Against Kepler, AMD was pretty competitive. Tahiti (352 sq.mm., 4.3 billion transistors) was a bit bigger and more power-hungry than GK104 (294 sq.mm., 3.5 billion transistors), but it wasn't a huge difference and was partially justified by Tahiti's better compute performance (especially in Double Precision). These chips were at least in the same basic class. On the extra-large dice, AMD came out ahead; 438 sq.mm. Hawaii (6.2 billion transistors) was a better gaming chip than the 561 sq.mm. GK110 (7.1 billion transistors) and was competitive in GPGPU (including Double Precision performance) as well. That said, even though AMD had the technical advantage on this battle, Nvidia won the business competition by a mile; they made far more on GK110 Tesla than AMD could dream of doing on FirePro Hawaii, and on the consumer side, they first milked the high-end market for $999 Titan sales, and then beat AMD on the midrange in large part simply by providing a stock cooler that didn't totally suck. AMD really botched the Hawaii release badly, and it hurt them a lot. IMO, it should have been a pure "virtual" release (no reference cards), and the R9 290 should have had a lower power limit for more energy efficiency since unlike the R9 290X it didn't need to win the performance crown outright. Another example of AMD's competent engineers being let down by their abysmal marketing team.

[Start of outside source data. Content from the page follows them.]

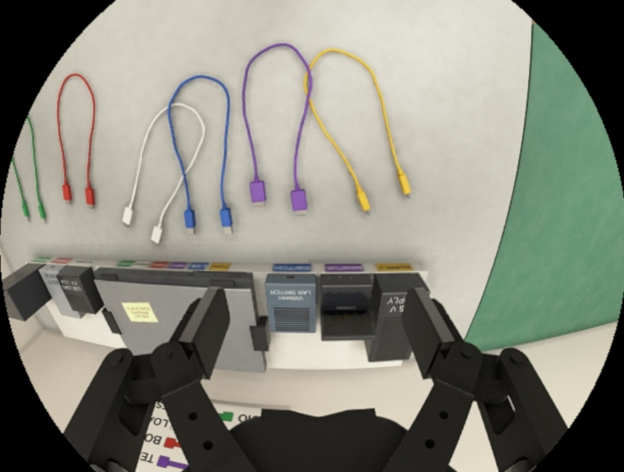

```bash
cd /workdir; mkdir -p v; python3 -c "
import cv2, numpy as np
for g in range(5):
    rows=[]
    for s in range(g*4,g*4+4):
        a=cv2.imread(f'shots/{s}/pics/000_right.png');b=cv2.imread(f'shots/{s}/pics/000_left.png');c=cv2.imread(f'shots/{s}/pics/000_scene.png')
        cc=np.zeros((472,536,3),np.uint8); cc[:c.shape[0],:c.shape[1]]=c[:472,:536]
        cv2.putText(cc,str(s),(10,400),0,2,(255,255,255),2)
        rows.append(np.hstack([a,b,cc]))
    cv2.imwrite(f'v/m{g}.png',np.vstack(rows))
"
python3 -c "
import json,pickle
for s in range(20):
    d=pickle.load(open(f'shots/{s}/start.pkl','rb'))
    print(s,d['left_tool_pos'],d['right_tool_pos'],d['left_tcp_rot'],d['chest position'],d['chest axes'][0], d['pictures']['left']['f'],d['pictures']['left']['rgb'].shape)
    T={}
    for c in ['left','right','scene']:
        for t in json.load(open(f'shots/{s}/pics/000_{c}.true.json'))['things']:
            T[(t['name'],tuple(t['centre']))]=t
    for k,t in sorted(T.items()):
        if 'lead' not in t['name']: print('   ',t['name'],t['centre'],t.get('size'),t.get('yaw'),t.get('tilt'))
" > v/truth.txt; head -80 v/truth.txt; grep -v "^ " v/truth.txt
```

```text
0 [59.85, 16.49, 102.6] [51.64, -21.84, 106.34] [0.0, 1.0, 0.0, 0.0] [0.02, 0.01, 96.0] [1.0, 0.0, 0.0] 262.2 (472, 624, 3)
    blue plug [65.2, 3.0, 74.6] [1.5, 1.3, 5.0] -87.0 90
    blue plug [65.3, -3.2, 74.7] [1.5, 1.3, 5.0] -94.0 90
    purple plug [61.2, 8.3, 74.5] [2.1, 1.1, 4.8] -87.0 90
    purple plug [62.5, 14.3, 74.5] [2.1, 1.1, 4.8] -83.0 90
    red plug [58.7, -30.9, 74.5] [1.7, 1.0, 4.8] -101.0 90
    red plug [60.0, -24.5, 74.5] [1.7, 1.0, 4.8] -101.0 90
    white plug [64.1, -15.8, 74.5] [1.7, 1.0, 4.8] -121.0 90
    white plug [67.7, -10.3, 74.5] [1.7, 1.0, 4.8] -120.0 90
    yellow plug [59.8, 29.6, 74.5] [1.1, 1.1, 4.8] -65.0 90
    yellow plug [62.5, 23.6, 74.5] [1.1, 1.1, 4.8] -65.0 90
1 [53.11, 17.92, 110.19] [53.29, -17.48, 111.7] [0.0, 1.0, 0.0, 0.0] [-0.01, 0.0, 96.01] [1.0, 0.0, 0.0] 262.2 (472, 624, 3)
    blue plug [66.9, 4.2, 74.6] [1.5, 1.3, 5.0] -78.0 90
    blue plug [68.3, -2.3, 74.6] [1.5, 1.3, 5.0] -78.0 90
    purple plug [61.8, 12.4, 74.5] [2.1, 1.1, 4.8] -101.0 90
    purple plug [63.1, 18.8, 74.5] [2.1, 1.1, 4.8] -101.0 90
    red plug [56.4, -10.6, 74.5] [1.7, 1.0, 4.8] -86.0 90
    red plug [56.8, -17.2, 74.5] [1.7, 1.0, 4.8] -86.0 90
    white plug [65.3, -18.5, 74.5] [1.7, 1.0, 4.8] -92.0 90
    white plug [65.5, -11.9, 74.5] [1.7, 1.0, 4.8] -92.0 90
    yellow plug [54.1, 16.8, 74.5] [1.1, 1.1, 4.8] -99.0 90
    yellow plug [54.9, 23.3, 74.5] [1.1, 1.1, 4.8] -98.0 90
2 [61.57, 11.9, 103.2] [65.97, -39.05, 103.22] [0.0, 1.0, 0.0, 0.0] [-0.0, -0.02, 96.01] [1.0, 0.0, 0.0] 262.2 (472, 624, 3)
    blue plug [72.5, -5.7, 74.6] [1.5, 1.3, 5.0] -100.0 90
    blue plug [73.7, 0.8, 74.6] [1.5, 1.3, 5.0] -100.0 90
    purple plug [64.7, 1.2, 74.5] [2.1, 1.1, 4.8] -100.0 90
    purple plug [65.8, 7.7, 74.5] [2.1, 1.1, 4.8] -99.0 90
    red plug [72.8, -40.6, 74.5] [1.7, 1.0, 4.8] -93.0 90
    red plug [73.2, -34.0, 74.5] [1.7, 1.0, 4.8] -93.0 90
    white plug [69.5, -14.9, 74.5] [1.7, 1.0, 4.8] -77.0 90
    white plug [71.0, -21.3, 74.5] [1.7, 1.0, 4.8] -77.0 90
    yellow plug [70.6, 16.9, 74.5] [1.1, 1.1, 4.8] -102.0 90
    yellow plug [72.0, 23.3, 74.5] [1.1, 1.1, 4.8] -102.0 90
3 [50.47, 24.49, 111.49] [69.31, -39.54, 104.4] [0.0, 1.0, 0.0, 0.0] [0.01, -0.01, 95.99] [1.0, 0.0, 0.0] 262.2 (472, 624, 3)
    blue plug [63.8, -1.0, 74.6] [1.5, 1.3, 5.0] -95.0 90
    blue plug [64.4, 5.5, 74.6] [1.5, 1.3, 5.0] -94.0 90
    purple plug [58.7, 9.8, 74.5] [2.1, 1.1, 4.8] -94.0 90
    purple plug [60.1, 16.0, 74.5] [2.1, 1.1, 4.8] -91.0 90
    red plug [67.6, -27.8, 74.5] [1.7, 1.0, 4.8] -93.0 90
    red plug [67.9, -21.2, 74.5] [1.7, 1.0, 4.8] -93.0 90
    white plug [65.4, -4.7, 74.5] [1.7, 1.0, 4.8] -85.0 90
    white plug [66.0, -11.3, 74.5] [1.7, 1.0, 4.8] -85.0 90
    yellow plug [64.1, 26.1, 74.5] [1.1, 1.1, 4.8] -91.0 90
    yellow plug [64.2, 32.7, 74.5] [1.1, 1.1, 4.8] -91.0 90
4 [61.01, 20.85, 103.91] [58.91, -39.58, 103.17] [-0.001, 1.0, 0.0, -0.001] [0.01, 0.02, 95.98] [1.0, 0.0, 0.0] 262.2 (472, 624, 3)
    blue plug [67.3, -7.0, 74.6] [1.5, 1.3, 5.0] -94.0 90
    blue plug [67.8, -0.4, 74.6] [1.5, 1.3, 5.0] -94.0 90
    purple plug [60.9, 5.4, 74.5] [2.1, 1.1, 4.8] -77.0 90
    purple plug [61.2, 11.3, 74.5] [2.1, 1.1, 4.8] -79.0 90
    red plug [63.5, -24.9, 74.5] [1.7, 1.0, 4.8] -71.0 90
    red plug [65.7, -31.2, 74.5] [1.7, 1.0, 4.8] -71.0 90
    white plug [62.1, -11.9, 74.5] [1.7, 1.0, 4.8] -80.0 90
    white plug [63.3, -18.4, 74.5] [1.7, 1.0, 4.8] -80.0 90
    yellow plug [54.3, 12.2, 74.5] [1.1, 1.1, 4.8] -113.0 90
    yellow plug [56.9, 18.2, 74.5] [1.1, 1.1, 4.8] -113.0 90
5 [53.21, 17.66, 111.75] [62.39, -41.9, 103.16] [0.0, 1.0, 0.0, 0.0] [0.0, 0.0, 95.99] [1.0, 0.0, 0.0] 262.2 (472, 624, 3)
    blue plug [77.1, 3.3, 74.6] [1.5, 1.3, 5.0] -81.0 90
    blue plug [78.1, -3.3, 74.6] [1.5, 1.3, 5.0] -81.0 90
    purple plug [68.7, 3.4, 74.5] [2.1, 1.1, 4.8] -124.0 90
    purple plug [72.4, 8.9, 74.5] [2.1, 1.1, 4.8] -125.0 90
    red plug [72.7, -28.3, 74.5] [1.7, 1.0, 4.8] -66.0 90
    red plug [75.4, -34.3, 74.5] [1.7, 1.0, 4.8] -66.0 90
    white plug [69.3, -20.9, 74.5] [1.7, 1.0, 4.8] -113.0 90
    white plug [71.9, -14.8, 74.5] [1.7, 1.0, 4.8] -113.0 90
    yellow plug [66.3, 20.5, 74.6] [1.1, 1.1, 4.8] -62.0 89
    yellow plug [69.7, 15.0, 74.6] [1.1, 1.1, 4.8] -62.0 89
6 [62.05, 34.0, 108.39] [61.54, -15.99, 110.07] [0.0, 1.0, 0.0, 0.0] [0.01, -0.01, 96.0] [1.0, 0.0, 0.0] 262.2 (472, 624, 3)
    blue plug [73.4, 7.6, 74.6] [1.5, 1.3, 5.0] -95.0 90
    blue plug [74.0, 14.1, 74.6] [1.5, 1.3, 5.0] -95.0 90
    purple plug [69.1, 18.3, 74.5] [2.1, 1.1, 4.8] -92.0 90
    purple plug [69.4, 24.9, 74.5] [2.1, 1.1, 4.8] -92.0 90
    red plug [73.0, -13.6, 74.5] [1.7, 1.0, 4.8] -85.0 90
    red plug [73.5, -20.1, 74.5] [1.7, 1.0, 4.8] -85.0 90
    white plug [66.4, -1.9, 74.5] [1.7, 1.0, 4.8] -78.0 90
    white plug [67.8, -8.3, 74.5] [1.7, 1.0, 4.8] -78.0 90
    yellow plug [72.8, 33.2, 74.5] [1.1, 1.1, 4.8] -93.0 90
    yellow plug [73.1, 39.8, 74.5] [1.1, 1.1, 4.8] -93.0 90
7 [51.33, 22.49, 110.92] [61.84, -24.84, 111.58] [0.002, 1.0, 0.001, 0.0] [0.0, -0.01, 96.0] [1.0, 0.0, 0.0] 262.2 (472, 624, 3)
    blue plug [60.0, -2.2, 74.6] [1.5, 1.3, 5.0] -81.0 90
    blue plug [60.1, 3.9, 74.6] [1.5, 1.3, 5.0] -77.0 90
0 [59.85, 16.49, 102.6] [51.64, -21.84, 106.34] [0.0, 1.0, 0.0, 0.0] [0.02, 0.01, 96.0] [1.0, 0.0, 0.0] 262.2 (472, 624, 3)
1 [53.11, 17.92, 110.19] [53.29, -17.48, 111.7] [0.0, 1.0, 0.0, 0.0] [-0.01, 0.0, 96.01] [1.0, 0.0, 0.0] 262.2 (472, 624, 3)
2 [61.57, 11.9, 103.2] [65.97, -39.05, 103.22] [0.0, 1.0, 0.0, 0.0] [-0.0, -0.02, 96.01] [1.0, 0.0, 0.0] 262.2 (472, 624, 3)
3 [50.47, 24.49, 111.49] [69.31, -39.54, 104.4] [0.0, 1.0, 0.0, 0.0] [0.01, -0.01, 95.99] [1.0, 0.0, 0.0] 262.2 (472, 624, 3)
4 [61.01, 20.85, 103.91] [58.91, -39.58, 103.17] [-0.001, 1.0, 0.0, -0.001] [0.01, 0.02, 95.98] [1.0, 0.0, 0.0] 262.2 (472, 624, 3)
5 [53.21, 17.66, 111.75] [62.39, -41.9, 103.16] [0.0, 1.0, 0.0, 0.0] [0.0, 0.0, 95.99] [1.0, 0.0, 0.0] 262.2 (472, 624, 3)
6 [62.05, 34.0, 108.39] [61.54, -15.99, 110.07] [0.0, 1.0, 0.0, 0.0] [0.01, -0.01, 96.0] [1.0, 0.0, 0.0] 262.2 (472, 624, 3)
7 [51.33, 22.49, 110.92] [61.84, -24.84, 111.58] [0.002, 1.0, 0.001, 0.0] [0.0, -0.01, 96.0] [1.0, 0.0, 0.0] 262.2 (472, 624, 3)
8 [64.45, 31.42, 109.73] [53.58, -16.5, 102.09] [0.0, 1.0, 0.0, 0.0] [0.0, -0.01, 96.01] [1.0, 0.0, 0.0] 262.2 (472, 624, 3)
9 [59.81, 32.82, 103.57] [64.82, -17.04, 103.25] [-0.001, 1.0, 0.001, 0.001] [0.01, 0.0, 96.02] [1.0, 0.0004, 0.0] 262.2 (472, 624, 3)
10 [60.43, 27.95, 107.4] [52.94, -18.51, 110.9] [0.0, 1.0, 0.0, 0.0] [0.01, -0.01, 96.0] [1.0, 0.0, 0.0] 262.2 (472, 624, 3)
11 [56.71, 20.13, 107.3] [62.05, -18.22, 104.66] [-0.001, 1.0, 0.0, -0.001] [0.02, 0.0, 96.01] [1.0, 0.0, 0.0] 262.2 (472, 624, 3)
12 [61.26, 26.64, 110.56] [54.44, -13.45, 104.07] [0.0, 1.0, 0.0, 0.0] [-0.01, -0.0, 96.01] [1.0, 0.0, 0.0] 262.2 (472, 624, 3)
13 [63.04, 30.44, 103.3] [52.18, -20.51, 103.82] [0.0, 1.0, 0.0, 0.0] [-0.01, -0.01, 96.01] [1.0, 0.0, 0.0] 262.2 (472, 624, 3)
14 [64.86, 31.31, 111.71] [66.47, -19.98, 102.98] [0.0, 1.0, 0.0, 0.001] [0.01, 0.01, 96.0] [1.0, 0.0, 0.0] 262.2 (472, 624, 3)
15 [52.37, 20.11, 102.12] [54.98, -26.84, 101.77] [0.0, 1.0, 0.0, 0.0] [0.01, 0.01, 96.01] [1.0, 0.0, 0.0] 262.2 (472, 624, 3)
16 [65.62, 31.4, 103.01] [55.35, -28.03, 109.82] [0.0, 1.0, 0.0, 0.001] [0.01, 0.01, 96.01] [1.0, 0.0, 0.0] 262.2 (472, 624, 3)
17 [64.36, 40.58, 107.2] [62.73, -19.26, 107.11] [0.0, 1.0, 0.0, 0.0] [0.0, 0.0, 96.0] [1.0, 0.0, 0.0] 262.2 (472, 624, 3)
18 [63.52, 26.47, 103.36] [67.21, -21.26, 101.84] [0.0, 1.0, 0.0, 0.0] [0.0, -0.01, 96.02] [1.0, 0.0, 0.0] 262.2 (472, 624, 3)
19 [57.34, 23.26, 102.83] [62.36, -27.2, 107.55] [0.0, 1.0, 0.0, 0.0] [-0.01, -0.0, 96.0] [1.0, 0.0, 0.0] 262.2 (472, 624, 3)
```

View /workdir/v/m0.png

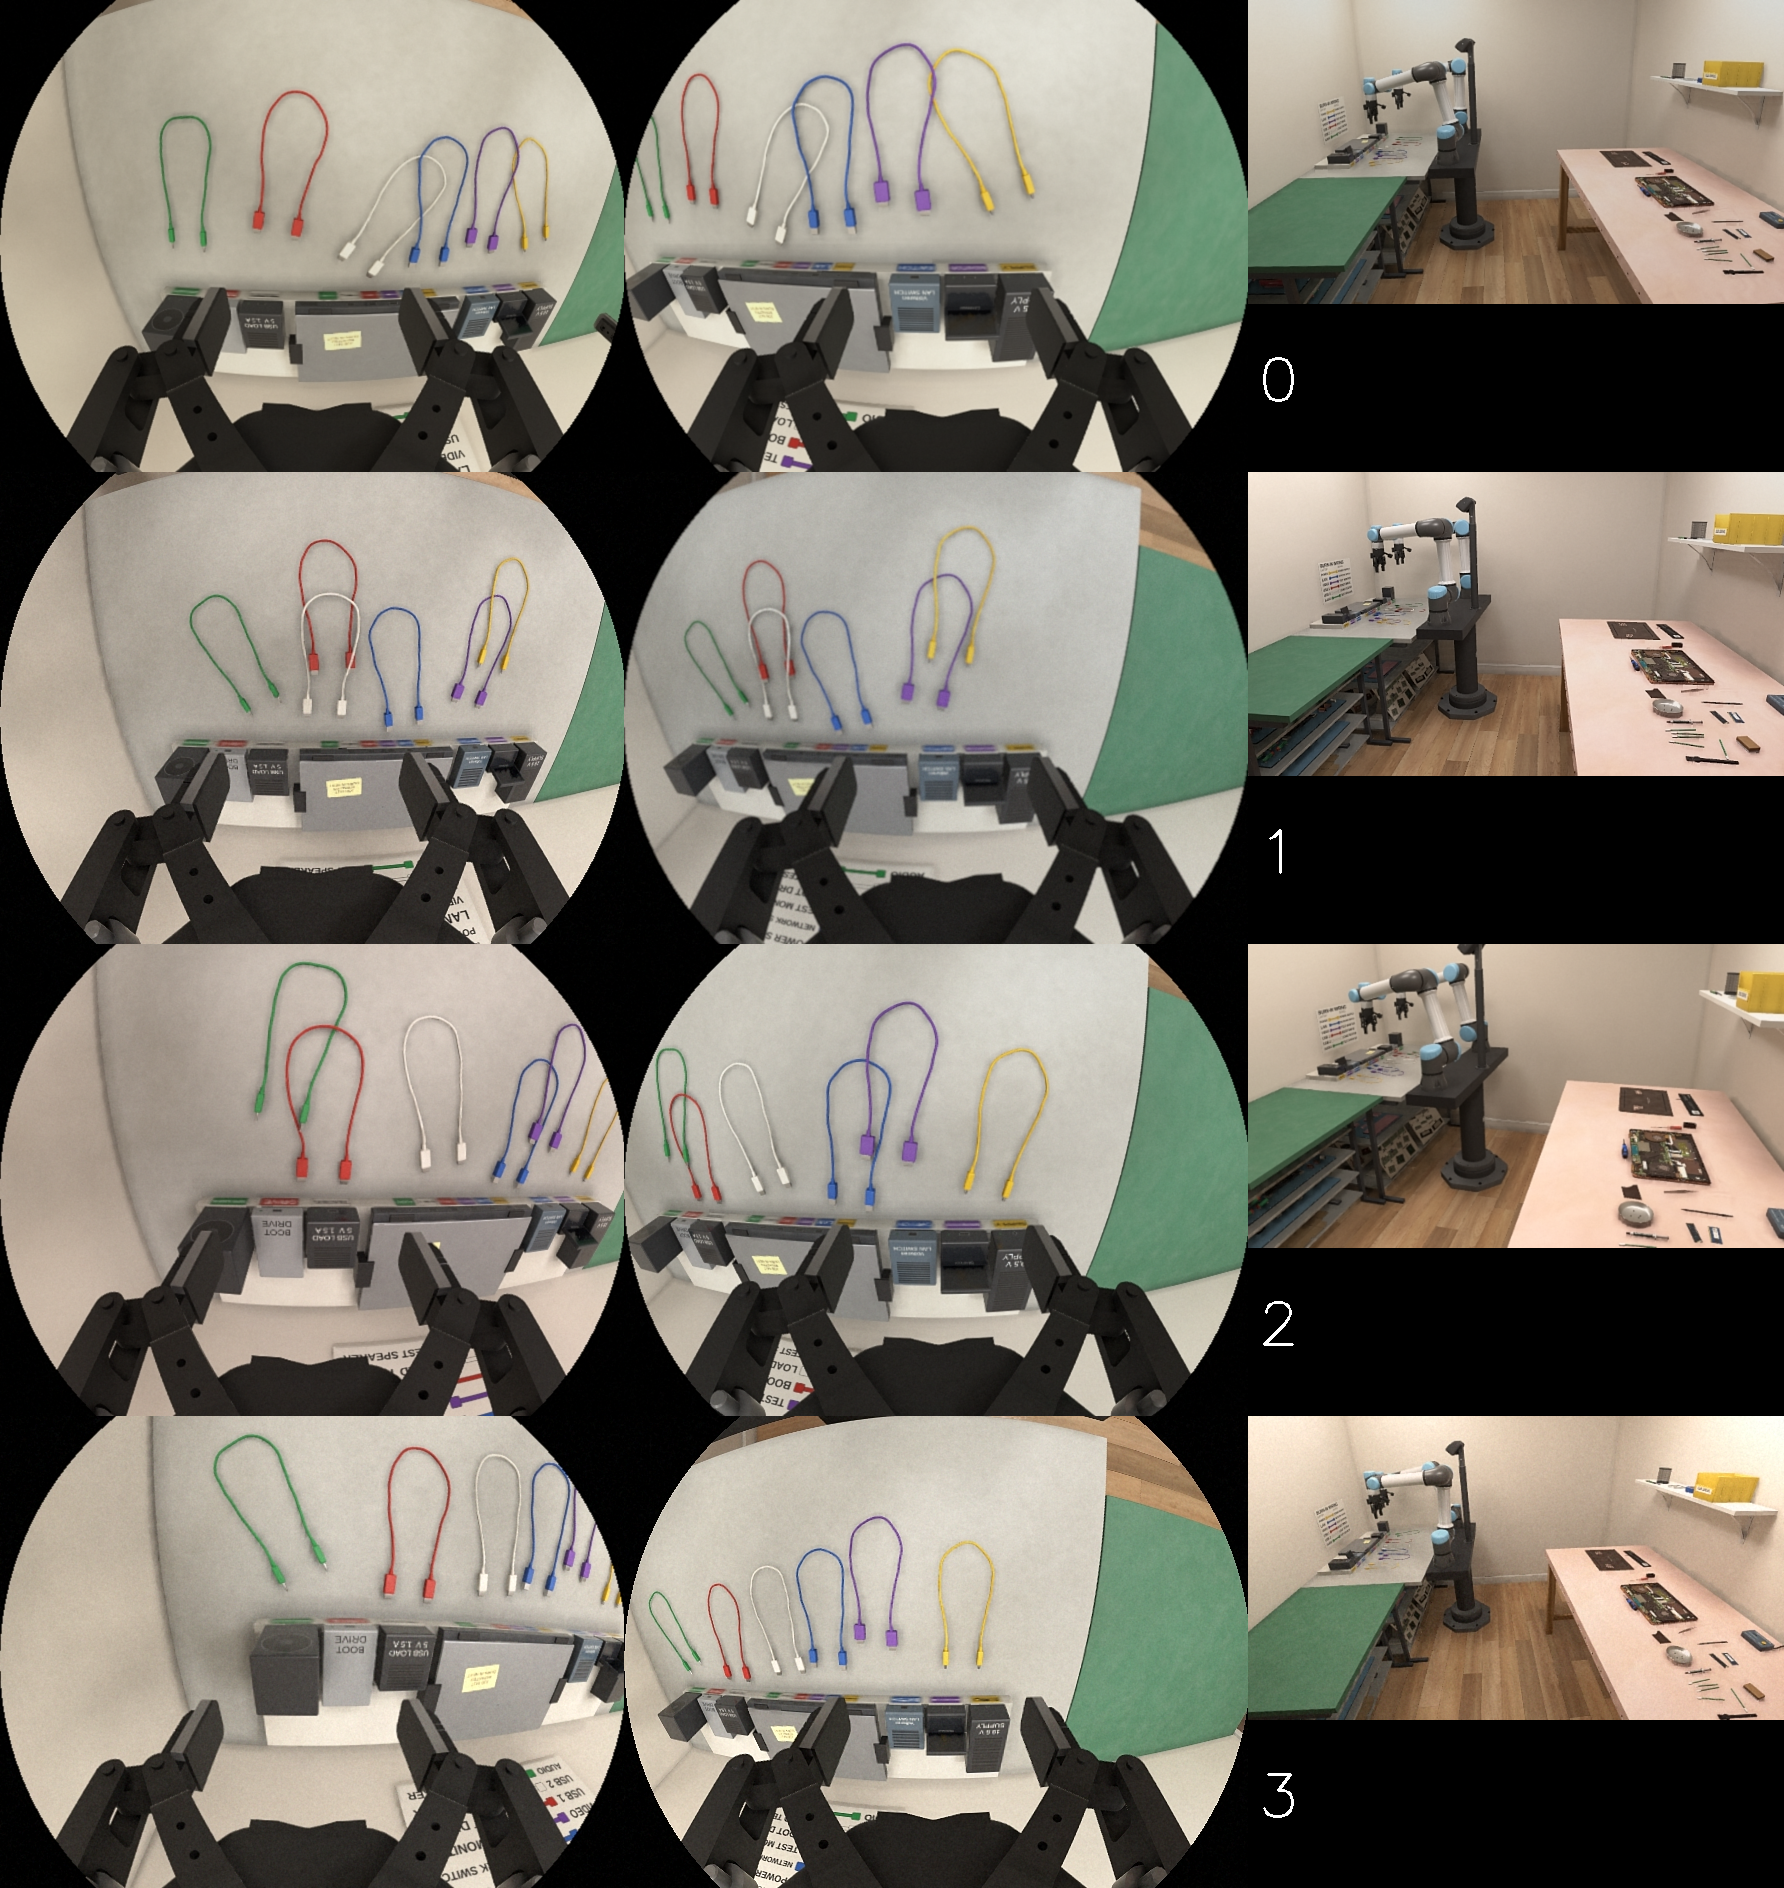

Against Maxwell, though... AMD simply can't compete at all if you look at what kind of chips they have to price against Nvidia's offerings to retain even what little market share they have. Consider the following: Pitcairn is a 212mm^2 chip with 2.8 billion transistors. GM206 is a 227mm^2 chip with 2.9 billion transistors. These chips should be in roughly the same performance and price bracket - but they're not even close, since AMD is still using an obsolete 2012 design. AMD is lucky to get $130-$150 for a Pitcairn card, while Nvidia's GM206-based GTX 960 is selling like hotcakes at $200-$240 (depending on RAM, featureset, etc.) And it's even worse than that, because the GM206 only has a 128-bit bus while Pitcairn has a 256-bit bus. So the AMD boards are more expensive to produce: more traces and more RAM chips are required. To compete with GM206 in terms of performance, AMD has to use Tonga - a much larger chip (359 mm^2, 5.0 billion transistors) with higher power requirements. They therefore sell fewer cards at the same price point, and make less profit on those they do sell. And that means fewer R&D dollars for the next generation (if it ever comes).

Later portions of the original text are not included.